George Magnus is worried about the possibility of sovereign defaults among OECD countries. He says that “[c]oncerted fiscal restraint could trigger another recession,” which sounds to me like an argument for avoiding concerted fiscal restraint. But he says “the lack of it could end up in bigger default risks.” This is obviously true. Concerted restraint would almost by definition reduce default risks. Then again, it could also trigger another recession. That seems like a high price to pay to me. But Magnus seems to feel that by definition anything that lowers the risk of a default is the correct option, even though by his own admission the market price of default risk is very low right now:
At the moment, higher spreads on sovereign bonds and credit default swap rates do not provide convincing evidence of an imminent default crisis, per se. Japan’s public debt has already risen above 200 per cent of GDP, but the government can borrow for 10 years at 1.4 per cent, while Australia’s government debt is about 25 per cent of GDP, but it pays over 5.5 per cent. Other rich countries with varying debt ratios all pay roughly 3.5–4 per cent. However, the status quo is not sustainable.
If I were the government of Japan and people were offering to lend me money for ten years at a 1.4 percent interest rate, I wouldn’t be thinking about austerity, I’d be thinking about what useful investments could I make to seize advantage of this attractive opportunity. Australia’s obviously in a different situation so it makes sense for them to respond accordingly.
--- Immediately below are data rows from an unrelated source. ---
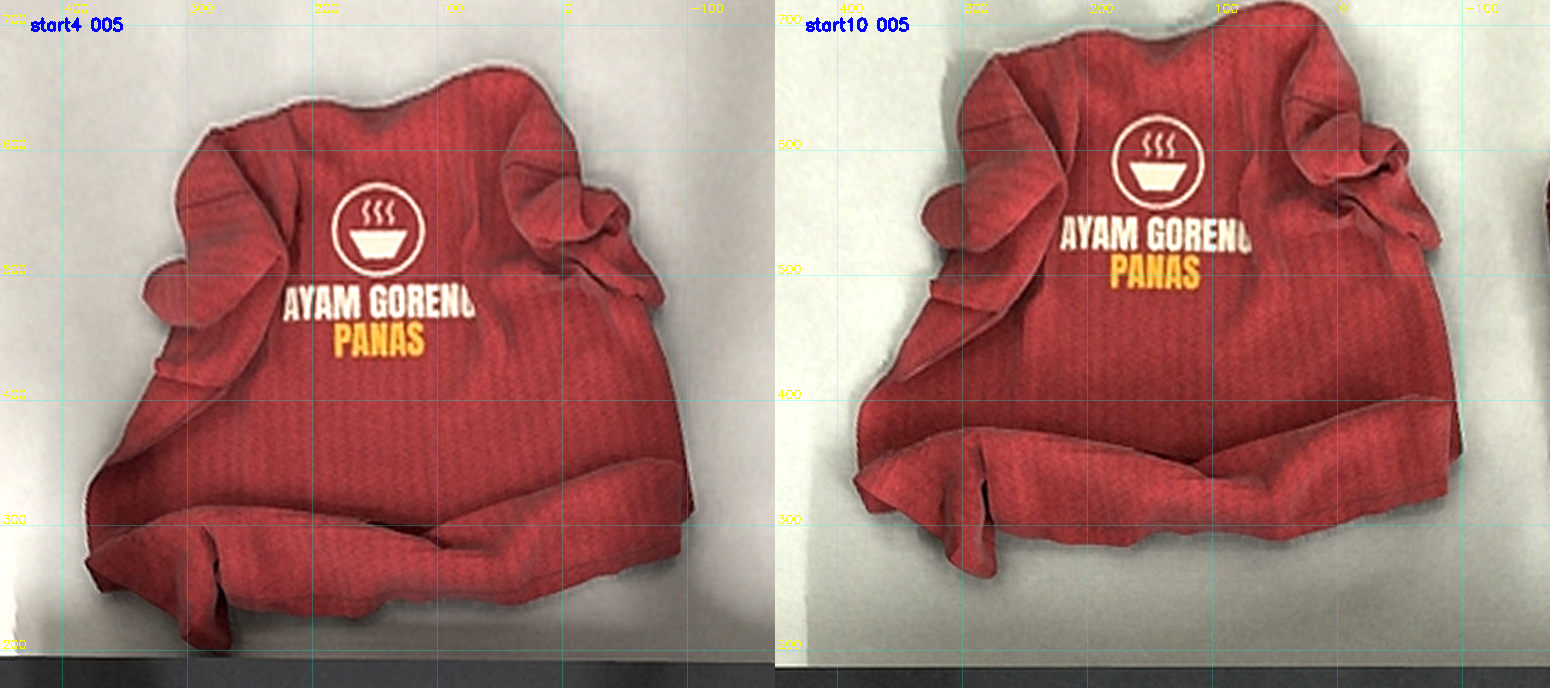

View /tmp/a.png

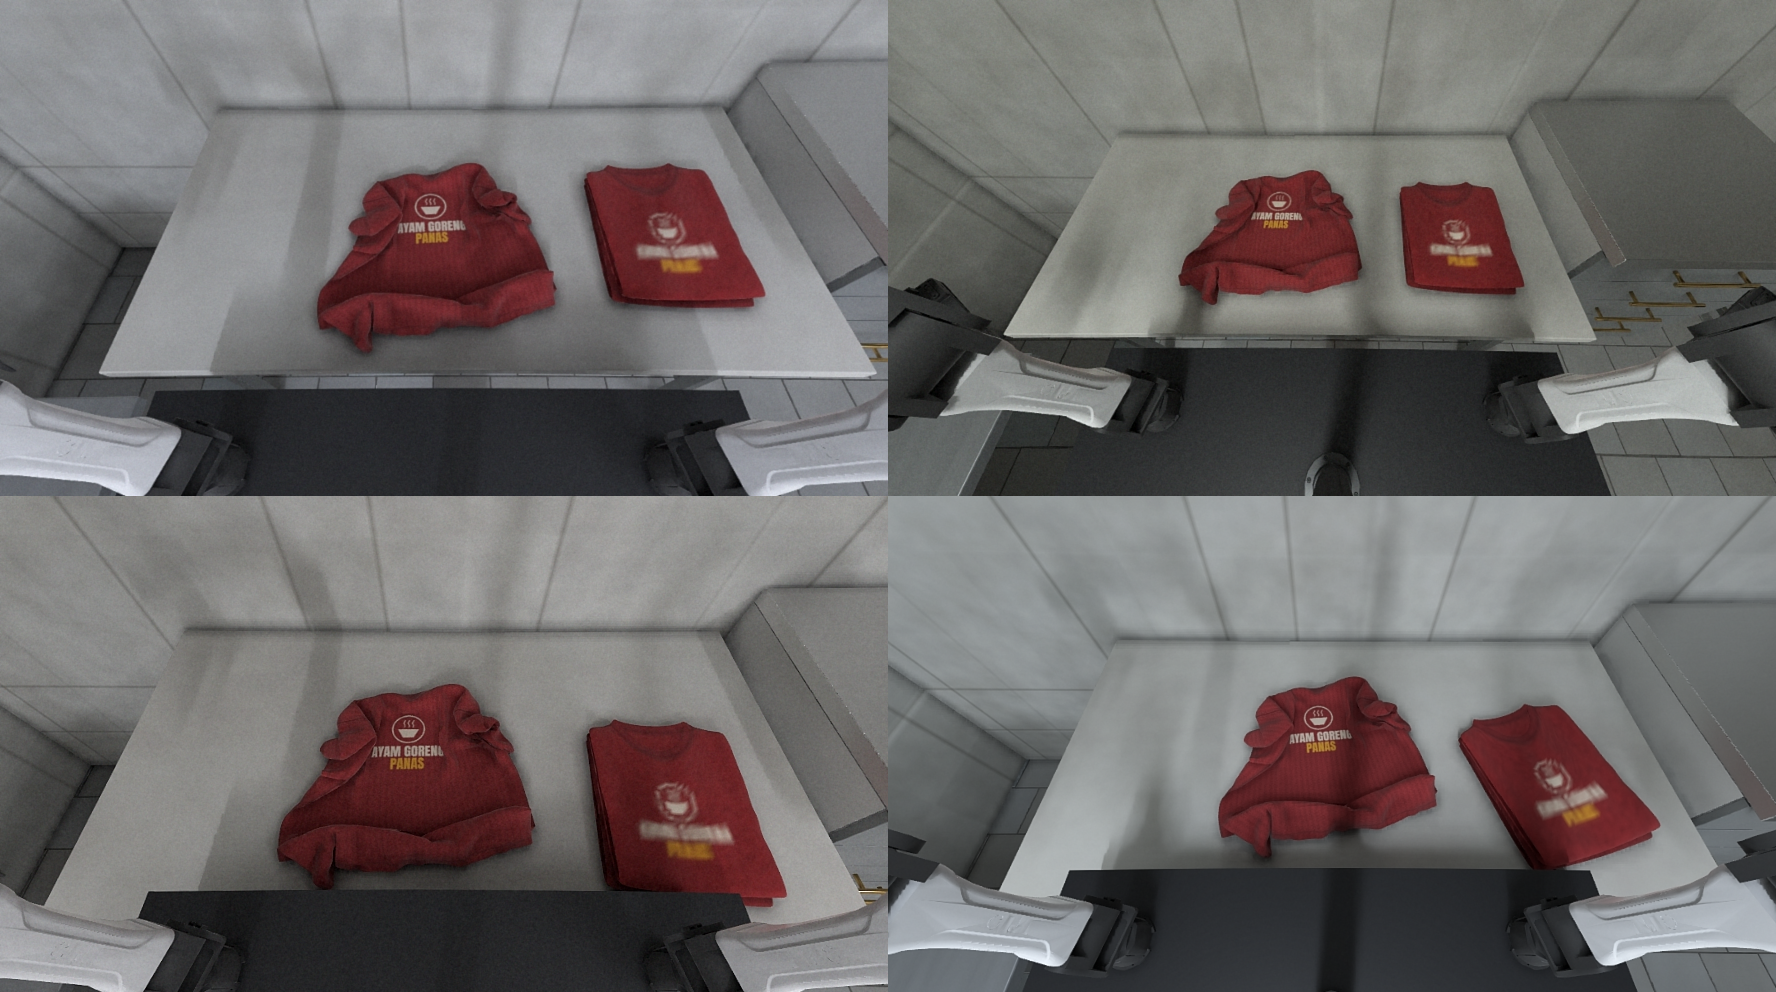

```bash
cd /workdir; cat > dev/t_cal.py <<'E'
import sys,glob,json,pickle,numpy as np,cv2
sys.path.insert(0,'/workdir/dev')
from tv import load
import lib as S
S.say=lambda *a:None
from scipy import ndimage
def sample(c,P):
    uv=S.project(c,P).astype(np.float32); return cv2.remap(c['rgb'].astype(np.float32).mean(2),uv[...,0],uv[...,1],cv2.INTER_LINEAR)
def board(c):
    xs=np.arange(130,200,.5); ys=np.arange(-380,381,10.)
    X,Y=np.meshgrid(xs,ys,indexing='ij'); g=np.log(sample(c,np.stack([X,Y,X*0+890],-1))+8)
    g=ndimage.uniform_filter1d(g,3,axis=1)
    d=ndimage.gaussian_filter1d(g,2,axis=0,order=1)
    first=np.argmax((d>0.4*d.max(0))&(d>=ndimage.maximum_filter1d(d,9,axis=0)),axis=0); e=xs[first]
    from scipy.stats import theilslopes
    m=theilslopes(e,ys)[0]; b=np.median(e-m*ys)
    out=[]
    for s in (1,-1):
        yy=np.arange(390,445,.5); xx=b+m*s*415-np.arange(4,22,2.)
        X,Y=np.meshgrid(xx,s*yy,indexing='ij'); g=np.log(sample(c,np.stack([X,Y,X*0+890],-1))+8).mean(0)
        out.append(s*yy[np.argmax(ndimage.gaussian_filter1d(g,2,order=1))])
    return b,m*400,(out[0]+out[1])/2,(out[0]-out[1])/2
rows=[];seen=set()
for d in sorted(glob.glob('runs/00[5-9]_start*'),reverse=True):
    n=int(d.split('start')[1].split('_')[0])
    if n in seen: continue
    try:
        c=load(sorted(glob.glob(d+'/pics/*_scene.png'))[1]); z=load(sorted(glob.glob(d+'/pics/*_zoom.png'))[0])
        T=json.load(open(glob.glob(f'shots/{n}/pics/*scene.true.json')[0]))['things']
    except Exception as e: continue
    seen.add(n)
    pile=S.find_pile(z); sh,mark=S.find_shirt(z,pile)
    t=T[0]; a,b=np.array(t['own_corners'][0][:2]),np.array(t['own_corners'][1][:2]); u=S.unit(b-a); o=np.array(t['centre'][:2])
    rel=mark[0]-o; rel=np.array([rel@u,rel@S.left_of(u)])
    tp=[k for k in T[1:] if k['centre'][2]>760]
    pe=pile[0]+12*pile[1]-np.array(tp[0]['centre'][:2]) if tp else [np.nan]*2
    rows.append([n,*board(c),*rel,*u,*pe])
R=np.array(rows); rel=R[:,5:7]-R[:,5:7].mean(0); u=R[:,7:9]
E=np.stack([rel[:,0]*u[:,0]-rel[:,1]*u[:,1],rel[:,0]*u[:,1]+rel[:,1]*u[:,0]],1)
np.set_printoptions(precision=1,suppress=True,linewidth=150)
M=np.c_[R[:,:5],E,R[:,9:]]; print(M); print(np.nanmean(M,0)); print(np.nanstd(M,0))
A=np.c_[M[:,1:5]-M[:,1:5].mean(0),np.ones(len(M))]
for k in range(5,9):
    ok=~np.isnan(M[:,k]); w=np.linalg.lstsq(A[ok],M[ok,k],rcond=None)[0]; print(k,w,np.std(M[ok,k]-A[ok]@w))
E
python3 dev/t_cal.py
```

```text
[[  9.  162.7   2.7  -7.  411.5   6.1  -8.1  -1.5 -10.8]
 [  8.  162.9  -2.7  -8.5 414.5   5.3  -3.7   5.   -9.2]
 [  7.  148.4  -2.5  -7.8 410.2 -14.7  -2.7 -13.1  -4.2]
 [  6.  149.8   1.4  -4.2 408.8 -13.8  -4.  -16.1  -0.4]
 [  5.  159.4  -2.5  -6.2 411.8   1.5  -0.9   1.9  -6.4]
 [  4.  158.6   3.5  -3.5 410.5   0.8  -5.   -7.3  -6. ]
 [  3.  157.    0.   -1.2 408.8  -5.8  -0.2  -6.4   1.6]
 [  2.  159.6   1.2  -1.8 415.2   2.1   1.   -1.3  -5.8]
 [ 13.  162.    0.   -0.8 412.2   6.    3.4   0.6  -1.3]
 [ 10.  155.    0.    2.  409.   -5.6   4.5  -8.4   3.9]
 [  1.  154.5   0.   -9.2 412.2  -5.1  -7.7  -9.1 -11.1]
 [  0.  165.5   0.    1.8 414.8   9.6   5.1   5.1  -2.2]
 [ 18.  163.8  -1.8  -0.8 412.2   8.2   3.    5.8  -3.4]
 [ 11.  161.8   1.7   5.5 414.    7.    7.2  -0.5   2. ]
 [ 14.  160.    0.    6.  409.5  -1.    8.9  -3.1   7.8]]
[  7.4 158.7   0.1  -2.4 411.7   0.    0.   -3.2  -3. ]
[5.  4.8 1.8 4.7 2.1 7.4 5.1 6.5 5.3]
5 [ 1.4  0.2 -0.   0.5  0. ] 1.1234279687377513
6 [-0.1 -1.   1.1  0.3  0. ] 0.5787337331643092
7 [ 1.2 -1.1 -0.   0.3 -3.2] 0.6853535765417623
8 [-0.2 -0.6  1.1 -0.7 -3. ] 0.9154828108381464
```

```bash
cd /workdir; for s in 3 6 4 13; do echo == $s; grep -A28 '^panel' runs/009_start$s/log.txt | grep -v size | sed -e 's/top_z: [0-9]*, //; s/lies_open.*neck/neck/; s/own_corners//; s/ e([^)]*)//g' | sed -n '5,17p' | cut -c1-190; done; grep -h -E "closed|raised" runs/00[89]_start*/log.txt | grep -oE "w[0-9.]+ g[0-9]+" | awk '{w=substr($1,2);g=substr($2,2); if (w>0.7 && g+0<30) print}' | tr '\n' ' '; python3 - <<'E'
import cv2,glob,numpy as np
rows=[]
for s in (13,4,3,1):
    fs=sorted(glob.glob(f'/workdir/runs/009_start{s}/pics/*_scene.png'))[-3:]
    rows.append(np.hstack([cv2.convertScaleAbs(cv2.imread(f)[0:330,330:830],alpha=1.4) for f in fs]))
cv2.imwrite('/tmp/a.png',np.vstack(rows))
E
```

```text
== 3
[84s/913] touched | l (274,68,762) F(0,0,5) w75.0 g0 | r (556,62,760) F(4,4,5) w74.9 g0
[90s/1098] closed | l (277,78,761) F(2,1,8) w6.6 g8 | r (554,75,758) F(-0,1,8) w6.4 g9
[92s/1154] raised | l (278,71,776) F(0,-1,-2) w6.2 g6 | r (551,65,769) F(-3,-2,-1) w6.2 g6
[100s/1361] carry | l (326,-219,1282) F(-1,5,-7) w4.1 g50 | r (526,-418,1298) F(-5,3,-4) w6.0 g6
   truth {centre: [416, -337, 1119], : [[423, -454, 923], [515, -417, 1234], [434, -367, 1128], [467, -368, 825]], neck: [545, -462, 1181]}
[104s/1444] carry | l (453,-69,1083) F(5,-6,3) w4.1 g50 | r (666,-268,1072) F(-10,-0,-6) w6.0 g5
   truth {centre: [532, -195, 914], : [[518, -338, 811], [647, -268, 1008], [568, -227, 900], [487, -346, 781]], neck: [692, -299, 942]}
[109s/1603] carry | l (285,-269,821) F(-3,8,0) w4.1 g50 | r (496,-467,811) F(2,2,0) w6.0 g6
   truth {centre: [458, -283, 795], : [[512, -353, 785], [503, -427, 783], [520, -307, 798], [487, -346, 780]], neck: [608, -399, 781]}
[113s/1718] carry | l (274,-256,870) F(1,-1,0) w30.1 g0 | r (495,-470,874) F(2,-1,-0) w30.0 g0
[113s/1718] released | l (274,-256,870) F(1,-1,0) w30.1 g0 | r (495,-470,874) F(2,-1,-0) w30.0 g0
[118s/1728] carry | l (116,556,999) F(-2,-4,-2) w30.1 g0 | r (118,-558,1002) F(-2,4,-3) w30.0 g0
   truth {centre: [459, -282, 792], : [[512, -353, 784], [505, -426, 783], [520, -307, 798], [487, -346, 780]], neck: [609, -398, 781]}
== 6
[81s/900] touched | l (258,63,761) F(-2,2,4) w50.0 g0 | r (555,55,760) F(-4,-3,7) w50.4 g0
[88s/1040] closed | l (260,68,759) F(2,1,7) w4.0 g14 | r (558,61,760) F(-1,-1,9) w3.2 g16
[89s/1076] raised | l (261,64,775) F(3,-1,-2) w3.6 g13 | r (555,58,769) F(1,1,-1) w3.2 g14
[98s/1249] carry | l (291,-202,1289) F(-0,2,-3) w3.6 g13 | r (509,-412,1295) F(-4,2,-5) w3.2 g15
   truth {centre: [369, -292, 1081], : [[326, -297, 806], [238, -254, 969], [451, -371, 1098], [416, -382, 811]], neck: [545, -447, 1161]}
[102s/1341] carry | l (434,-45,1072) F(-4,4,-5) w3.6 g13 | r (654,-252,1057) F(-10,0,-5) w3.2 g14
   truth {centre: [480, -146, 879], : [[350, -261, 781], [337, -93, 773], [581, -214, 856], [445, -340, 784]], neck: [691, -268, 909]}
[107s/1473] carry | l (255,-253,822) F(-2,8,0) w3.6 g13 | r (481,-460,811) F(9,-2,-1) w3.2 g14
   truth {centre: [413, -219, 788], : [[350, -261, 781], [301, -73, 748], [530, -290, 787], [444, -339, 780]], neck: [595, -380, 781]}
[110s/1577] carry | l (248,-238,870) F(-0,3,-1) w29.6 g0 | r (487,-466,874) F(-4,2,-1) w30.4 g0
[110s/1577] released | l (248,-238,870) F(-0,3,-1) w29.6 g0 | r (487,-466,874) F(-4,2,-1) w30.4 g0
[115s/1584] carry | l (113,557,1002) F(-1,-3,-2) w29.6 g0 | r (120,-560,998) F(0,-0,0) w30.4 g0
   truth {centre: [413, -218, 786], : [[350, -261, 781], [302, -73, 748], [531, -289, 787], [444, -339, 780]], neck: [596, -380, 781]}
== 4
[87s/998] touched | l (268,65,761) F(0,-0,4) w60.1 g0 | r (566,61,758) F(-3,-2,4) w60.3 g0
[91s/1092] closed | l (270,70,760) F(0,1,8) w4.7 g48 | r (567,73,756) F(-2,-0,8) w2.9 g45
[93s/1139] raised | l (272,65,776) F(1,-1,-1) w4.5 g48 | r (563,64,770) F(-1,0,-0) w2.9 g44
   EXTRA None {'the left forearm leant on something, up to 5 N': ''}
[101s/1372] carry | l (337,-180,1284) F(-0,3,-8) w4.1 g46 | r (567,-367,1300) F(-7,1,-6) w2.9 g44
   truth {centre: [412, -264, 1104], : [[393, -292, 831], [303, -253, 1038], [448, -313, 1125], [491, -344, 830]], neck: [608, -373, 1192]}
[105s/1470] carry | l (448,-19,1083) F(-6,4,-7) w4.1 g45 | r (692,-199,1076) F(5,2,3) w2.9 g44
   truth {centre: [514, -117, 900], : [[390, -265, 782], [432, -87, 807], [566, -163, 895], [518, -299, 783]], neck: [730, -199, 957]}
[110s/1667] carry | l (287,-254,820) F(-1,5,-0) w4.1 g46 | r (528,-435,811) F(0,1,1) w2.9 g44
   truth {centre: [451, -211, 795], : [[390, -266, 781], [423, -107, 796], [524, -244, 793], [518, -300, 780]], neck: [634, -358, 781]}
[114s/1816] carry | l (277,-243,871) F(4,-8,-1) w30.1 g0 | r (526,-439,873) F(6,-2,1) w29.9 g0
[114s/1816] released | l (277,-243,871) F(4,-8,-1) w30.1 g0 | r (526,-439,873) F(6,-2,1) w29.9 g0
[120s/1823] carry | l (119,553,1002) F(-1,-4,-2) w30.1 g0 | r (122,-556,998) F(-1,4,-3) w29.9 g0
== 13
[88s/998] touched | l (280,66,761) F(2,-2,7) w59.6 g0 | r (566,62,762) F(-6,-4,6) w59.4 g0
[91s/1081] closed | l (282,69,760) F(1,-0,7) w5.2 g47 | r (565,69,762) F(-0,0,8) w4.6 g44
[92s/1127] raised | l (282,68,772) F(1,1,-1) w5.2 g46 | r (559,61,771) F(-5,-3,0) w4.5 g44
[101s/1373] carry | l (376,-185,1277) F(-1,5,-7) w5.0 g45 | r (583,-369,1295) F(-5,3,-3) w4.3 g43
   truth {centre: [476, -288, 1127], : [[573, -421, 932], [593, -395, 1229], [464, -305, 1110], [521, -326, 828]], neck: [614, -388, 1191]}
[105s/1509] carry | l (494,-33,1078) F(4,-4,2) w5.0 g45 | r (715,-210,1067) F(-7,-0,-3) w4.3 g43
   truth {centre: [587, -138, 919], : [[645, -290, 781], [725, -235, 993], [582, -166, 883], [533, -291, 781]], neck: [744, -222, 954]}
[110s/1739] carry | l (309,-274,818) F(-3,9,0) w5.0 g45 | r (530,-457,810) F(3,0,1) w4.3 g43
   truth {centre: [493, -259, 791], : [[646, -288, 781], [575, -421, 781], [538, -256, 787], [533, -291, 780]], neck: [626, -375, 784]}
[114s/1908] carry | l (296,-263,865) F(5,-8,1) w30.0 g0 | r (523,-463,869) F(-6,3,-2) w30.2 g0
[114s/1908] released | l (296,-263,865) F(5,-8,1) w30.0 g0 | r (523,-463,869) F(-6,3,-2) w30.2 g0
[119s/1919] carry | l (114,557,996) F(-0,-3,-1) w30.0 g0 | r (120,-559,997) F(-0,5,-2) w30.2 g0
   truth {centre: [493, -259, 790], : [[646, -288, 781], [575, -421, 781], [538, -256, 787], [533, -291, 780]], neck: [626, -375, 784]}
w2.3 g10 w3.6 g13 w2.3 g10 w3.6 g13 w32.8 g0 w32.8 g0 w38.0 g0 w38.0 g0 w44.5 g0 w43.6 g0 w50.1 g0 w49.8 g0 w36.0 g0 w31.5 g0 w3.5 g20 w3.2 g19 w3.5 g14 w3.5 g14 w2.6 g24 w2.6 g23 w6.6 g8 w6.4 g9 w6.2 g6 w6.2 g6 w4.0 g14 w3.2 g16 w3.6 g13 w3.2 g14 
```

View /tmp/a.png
Now I suppose there’s a real question here as to what it is that purchasers of bonds issued by Japan think they’re doing. Certainly I wonder. And one might say the same about the United States where the outlook seems pretty grim. But it’s not the job of sovereign states to arrange their fiscal and monetary policies so as to make past decisions made by private investors turn out to look wise down the road. If the volume of deficit spending is driving up interest rates and crowding out private investment, then that’s a problem and deficits need to be lower. But if there isn’t a problem, then it seems to me that it makes more sense to look out the window at 10 percent unemployment and worry about that problem.